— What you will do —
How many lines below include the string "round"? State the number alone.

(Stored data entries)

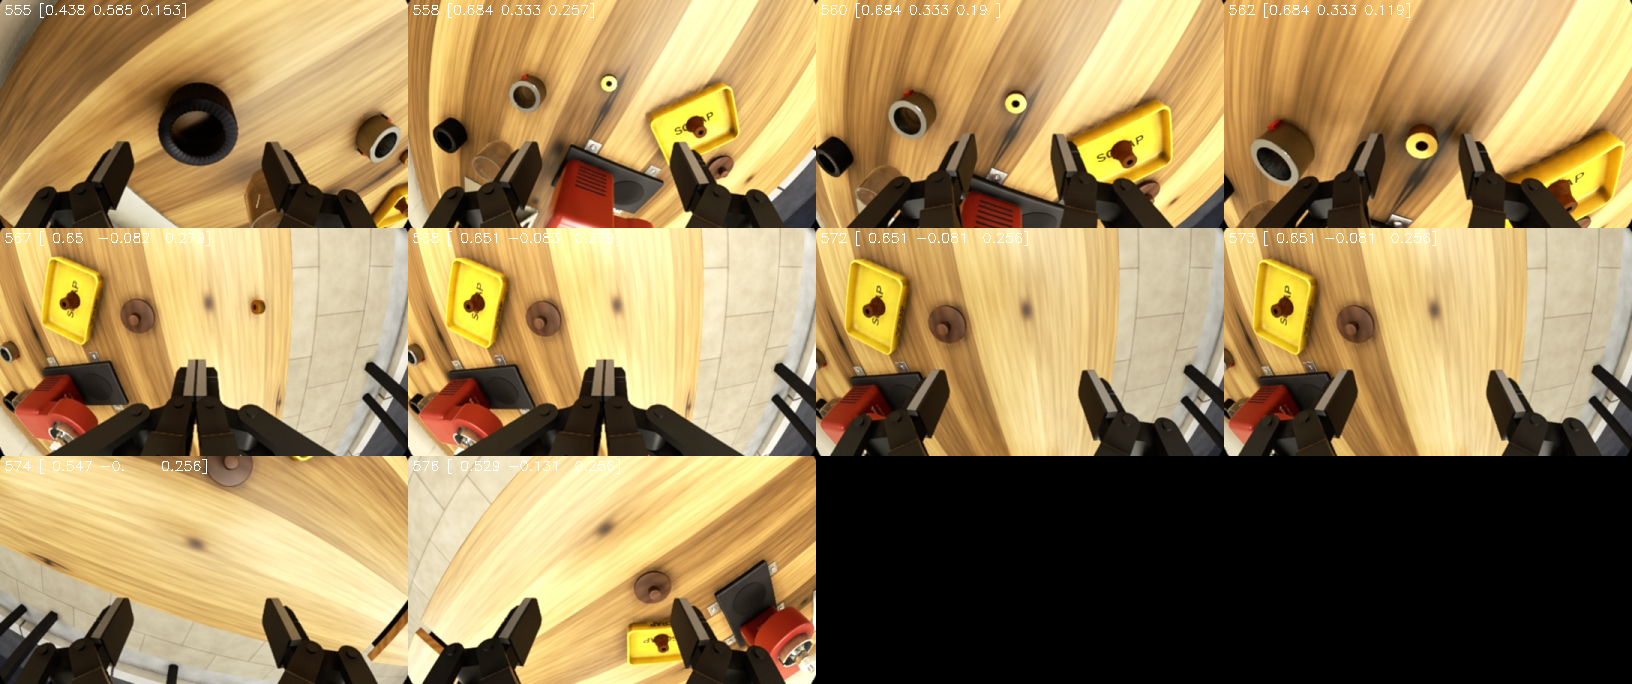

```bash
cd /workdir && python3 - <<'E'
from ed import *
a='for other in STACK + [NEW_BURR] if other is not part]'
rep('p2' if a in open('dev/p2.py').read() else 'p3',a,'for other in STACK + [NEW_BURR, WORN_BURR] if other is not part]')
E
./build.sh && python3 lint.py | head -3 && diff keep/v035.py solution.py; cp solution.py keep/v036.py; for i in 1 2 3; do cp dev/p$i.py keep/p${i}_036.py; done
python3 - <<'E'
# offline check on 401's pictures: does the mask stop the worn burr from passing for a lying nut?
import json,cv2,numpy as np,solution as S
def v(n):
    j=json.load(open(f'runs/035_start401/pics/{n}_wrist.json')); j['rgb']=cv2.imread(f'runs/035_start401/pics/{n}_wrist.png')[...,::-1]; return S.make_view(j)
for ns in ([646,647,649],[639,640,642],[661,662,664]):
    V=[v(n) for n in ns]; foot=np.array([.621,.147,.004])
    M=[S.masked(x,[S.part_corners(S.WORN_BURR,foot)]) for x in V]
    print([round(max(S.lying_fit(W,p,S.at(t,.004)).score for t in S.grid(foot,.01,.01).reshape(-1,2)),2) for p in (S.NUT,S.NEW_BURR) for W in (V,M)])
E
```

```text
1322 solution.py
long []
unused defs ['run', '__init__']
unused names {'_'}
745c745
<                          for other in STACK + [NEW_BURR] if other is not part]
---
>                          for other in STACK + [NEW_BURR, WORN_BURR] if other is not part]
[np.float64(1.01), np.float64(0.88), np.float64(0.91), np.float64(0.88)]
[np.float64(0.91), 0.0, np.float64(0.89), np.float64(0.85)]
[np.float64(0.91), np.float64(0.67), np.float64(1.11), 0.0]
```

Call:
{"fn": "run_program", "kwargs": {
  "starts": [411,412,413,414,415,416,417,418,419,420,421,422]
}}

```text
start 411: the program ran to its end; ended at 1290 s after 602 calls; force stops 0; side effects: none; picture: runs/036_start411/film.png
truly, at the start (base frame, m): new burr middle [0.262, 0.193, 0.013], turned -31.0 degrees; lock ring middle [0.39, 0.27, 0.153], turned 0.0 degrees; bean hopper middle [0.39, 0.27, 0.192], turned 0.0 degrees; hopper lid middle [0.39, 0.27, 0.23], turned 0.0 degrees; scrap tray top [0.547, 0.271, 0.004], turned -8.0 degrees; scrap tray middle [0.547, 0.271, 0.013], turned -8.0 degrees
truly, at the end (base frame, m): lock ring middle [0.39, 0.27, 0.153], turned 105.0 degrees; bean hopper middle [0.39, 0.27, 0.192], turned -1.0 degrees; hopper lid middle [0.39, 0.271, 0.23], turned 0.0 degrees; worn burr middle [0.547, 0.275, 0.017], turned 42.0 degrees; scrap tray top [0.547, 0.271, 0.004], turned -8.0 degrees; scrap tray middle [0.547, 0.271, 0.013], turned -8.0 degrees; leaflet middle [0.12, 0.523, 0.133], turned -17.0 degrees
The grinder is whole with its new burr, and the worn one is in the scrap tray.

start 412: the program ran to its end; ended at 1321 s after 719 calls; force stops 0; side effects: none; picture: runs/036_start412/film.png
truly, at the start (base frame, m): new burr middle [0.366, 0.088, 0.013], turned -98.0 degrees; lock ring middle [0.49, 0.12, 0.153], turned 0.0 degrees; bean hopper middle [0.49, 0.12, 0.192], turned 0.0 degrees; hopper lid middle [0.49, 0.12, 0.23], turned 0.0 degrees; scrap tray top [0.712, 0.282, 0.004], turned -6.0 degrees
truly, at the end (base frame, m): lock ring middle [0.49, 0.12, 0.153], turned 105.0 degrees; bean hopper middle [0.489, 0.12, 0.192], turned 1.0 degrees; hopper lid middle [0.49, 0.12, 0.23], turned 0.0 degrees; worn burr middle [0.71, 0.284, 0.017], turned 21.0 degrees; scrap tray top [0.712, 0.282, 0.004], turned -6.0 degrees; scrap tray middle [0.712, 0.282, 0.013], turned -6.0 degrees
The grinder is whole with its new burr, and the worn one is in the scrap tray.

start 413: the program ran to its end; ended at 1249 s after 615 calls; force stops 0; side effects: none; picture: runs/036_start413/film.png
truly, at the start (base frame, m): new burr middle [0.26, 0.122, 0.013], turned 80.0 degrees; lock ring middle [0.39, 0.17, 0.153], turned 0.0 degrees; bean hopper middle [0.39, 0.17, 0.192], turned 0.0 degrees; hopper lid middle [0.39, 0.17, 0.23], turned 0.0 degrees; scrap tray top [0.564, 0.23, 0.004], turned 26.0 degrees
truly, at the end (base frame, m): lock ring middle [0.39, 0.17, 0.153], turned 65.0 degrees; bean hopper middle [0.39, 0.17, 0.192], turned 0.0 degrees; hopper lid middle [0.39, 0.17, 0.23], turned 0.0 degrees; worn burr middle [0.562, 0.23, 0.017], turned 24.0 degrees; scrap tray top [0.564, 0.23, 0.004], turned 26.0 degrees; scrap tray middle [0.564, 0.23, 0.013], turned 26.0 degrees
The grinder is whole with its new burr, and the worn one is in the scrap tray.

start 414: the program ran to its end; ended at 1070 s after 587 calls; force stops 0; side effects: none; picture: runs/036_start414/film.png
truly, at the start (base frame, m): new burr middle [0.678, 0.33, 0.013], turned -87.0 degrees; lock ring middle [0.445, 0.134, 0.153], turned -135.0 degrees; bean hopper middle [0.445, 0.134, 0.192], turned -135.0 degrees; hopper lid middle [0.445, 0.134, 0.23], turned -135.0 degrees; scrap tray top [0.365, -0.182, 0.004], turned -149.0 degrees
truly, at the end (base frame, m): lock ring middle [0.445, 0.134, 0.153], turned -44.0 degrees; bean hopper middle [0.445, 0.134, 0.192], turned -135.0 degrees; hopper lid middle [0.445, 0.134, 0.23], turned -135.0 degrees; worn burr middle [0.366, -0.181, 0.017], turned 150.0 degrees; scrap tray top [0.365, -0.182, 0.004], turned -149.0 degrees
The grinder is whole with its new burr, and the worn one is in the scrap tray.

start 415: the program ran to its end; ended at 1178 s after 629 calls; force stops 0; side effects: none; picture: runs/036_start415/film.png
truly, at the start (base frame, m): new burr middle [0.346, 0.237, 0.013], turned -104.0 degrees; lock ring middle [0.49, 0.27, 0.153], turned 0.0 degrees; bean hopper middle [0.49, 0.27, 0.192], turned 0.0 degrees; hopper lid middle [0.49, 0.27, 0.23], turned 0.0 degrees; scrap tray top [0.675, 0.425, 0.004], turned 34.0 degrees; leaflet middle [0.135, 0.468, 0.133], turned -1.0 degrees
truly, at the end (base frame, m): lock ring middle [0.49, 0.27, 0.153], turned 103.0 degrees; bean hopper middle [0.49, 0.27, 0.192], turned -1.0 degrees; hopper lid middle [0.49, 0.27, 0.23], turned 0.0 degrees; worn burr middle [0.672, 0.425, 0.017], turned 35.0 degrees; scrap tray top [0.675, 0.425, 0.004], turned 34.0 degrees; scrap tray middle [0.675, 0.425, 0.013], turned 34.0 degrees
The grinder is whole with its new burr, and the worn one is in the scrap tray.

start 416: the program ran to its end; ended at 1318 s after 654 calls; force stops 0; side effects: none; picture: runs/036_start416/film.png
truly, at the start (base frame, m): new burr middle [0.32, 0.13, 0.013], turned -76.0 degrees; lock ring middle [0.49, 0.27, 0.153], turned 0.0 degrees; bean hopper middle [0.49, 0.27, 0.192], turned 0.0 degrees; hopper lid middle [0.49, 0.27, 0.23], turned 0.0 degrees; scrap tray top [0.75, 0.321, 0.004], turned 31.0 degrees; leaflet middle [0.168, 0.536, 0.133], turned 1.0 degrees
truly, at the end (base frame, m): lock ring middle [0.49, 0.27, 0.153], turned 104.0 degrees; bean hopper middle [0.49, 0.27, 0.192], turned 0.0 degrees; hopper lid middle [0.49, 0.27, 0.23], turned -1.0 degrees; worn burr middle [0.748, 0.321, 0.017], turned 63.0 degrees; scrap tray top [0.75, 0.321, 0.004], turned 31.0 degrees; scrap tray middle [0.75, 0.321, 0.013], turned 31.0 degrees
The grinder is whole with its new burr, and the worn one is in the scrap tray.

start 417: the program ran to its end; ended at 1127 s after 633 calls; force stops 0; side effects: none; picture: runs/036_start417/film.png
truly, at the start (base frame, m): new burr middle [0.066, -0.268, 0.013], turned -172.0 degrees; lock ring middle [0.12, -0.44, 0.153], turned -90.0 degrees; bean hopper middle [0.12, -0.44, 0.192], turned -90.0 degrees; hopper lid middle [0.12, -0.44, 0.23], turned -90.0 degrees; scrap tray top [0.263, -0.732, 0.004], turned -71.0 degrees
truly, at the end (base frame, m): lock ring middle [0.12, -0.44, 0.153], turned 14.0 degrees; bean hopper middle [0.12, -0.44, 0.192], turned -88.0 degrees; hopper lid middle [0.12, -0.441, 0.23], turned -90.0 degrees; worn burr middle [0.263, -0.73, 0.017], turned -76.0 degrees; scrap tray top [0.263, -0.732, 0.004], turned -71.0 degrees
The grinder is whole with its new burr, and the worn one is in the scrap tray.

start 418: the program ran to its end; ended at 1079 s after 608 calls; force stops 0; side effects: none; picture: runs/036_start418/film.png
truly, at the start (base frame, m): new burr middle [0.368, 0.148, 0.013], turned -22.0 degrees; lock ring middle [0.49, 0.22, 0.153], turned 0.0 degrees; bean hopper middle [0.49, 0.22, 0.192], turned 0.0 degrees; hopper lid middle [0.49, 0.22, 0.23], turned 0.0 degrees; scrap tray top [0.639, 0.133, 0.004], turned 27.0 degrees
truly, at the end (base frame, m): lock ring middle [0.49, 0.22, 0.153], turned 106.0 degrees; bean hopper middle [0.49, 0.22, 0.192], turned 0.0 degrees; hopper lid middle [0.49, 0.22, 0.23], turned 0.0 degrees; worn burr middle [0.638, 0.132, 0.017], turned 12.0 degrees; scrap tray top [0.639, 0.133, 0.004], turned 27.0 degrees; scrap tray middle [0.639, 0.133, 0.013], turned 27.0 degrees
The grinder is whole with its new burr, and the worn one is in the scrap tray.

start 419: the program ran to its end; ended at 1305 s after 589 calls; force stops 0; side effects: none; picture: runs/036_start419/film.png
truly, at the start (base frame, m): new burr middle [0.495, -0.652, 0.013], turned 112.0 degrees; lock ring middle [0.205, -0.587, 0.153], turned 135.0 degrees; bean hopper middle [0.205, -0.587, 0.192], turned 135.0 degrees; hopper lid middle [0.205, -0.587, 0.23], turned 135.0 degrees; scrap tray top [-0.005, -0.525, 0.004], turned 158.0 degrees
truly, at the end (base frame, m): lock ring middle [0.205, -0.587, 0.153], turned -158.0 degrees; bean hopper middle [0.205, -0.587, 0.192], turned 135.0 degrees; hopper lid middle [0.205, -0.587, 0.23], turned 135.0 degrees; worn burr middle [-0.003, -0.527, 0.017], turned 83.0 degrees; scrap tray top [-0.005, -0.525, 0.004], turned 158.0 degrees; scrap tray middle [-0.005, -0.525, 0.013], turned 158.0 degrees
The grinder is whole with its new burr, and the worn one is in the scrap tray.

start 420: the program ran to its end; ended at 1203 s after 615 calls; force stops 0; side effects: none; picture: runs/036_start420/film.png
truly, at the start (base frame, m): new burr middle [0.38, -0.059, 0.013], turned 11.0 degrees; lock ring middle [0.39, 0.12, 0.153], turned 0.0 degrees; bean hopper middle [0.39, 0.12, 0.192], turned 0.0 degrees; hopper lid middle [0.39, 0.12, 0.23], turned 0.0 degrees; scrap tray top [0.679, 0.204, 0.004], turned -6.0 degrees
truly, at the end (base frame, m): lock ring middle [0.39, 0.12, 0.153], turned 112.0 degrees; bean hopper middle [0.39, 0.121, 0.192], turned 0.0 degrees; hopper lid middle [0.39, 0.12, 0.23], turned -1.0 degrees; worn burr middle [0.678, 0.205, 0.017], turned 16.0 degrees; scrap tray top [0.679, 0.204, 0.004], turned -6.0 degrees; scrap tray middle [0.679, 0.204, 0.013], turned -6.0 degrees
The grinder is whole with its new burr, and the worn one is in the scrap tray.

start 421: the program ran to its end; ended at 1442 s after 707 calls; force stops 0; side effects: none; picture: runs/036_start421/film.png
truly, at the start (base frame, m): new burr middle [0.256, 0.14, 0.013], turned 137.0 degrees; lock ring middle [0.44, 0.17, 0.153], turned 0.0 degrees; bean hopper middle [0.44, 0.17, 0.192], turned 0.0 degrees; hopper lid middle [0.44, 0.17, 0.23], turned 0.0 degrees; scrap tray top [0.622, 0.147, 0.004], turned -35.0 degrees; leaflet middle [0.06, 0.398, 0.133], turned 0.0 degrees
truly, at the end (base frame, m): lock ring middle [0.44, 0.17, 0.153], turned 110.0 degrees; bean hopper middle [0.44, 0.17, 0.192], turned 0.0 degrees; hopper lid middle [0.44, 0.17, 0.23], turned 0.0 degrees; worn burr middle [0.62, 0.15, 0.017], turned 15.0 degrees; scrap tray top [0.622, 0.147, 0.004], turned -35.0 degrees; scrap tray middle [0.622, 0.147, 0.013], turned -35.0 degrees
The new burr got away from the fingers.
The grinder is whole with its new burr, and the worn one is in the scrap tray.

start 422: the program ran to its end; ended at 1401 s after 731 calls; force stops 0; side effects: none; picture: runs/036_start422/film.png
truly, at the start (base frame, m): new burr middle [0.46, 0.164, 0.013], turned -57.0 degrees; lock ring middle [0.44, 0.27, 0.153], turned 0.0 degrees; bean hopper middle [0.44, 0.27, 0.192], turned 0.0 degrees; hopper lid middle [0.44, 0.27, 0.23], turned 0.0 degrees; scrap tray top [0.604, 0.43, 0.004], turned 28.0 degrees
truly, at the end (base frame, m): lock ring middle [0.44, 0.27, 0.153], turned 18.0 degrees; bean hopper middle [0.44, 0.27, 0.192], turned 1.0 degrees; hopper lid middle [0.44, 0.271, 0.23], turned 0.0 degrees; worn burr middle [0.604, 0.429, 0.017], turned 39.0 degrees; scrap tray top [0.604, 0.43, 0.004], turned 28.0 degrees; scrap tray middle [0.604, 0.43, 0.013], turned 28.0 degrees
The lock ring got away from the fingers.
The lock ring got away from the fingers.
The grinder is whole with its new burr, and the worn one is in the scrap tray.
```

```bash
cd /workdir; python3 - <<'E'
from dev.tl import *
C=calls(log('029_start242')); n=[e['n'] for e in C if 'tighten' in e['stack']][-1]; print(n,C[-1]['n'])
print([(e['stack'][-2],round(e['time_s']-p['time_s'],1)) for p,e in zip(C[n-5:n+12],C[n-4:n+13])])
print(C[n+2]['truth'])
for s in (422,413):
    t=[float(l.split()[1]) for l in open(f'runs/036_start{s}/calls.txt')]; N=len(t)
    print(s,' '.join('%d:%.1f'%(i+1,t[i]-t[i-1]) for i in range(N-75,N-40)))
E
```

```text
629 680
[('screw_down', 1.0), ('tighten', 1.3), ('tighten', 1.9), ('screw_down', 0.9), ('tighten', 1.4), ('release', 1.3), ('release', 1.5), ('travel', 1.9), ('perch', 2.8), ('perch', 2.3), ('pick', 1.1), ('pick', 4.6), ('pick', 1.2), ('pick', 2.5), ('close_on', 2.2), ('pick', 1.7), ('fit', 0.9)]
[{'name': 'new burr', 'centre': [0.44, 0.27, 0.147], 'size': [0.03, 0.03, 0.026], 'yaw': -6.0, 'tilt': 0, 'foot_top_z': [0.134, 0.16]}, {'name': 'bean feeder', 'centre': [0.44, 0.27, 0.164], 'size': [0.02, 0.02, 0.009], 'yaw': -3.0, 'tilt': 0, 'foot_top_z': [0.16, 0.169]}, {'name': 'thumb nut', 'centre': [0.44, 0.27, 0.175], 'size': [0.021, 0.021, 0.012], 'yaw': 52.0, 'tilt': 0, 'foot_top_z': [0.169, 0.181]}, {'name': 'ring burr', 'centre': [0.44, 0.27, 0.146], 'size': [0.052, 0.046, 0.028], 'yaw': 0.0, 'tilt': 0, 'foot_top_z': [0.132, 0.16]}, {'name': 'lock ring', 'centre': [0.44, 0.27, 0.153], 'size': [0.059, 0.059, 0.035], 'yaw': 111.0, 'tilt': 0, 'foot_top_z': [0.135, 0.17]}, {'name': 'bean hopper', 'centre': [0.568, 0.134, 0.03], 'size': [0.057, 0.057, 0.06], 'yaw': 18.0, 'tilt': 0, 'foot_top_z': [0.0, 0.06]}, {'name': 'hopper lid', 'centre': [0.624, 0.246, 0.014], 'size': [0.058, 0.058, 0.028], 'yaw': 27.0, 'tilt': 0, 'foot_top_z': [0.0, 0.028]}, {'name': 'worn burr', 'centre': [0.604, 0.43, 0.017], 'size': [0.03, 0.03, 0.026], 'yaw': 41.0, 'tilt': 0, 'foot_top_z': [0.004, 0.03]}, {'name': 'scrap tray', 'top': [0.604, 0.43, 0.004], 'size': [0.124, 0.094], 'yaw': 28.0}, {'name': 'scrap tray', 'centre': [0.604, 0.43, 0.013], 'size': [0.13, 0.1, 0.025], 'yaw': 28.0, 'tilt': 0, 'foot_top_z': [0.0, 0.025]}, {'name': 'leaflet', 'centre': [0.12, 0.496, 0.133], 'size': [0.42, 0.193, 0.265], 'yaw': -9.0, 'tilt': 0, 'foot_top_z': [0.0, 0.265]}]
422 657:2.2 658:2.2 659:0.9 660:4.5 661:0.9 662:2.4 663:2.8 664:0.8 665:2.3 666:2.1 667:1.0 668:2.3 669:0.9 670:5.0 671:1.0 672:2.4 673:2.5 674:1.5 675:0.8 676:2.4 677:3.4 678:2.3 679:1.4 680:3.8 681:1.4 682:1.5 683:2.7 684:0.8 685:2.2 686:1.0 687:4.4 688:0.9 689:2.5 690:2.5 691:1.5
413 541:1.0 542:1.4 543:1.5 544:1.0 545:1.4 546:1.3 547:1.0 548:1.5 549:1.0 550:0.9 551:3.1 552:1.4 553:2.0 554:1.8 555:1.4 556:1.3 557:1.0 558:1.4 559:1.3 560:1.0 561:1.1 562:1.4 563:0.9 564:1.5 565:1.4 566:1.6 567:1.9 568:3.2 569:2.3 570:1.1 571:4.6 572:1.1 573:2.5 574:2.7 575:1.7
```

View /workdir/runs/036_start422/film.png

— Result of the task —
2